Os desfiles de Martin Margiela nunca deixaram de ser provocadores. Pôs as modelos a desfilarem no meio do público (1995), em cima das mesas de um café (1996), vendadas e plastificadas (1998) e, nesse mesmo ano, ausentes, substituídas por cabides banais, exibidos por homens de bata branca. Na coleção primavera-verão 2006, algumas das modelos nem desfilaram. Limitaram-se a deslizar sobre a passarelle em plataformas com rodas, empurradas por assistentes. Um triunfo cénico que marcou a saída do designer fundador.

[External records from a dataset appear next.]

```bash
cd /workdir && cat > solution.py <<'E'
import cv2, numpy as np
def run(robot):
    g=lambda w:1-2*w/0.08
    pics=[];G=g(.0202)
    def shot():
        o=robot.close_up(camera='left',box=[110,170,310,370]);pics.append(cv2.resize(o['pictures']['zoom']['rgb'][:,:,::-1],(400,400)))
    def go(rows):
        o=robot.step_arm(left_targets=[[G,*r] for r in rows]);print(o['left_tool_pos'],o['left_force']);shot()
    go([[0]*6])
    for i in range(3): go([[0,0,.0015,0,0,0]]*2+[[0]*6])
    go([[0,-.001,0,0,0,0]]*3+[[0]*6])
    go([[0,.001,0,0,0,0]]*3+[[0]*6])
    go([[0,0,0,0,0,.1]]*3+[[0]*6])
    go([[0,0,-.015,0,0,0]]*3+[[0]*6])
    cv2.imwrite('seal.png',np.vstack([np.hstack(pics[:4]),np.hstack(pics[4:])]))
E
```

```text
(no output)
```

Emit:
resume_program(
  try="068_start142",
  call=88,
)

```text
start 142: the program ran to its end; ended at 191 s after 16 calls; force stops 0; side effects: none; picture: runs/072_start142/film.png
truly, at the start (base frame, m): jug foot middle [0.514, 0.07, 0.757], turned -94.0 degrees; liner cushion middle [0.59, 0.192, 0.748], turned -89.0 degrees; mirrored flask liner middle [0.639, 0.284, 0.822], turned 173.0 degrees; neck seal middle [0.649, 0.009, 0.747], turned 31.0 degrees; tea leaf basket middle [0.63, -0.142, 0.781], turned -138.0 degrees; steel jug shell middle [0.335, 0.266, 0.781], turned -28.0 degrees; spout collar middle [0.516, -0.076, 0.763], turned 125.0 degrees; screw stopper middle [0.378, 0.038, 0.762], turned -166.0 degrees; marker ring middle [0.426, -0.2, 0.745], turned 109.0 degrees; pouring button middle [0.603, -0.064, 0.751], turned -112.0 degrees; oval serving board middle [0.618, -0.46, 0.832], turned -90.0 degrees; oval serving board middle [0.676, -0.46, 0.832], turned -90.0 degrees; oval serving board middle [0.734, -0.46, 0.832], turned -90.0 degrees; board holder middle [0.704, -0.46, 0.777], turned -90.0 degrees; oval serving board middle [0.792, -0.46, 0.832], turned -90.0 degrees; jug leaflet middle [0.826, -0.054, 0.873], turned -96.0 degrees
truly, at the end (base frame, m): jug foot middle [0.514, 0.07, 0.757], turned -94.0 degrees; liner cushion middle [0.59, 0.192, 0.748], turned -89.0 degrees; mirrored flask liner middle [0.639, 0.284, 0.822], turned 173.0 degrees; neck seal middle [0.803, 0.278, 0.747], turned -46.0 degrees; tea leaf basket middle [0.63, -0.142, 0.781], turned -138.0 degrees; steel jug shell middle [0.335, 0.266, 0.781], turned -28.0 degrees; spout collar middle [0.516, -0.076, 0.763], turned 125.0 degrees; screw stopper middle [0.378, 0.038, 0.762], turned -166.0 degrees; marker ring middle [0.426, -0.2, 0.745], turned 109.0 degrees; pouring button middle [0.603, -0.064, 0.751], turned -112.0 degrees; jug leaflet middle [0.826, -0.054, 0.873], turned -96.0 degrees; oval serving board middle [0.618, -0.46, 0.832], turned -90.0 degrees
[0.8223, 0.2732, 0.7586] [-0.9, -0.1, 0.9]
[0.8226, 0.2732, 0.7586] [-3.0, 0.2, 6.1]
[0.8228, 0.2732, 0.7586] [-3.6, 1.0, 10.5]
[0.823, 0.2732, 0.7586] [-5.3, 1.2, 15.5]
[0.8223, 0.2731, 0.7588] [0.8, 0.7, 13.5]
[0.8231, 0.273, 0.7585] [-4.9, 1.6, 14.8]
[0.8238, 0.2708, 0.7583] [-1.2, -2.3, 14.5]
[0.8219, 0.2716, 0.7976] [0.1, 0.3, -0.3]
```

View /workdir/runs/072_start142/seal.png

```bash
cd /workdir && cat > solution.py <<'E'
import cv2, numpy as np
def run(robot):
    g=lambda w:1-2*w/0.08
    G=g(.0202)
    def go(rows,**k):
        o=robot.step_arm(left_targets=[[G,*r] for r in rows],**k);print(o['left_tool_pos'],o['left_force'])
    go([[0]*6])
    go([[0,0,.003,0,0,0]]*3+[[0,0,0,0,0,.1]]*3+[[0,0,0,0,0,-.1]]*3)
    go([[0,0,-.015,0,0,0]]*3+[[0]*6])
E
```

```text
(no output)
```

Casaco de cabelo sintético, 2009 © Stéphane Piera / Galliera / Roger-Viollet

Em 2012, a marca foi a escolha da H&M para a coleção anual de edição limitada. Na verdade, as peças revisitaram o percurso do criador belga — foram desenhados casacos edredom, bodies com soutiens estampados e blusões feitos de cintos. A Maison Margiela, detida pelo grupo OTB desde 2002 (a mesma empresa que é dona das marcas Diesel, Marni e Viktor & Rolf), permaneceu sem diretor criativo até 2014. Nesse ano, John Galliano ocupou o cargo. Numa rara entrevista dada ao The Times, em 2016, Galliano falou sobre a chegada à maison e sobre o seu encontro com Margiela. “John, leva o que quiseres do ADN da marca, protege-te e faz isto à tua maneira” foram as palavras do fundador, hoje com 60 anos, para o seu sucessor.

“Margiela/Galliera, 1989-2009″ faz parte do programa Saison Margiela 2018 à Paris, que inclui também a exposição “Margiela les années Hermès”, no Museu de Artes Decorativas. Depois de ter passado por Antuérpia, no ano passado, fica em Paris até 2 de setembro.

A exposição “Margiela/Galliera, 1989-2009” pode ser vista até 15 de julho no Palais Galliera em Paris, de terça-feira a domingo, das 10h às 18h (quintas-feiras, até às 21h). O bilhete custa 10€.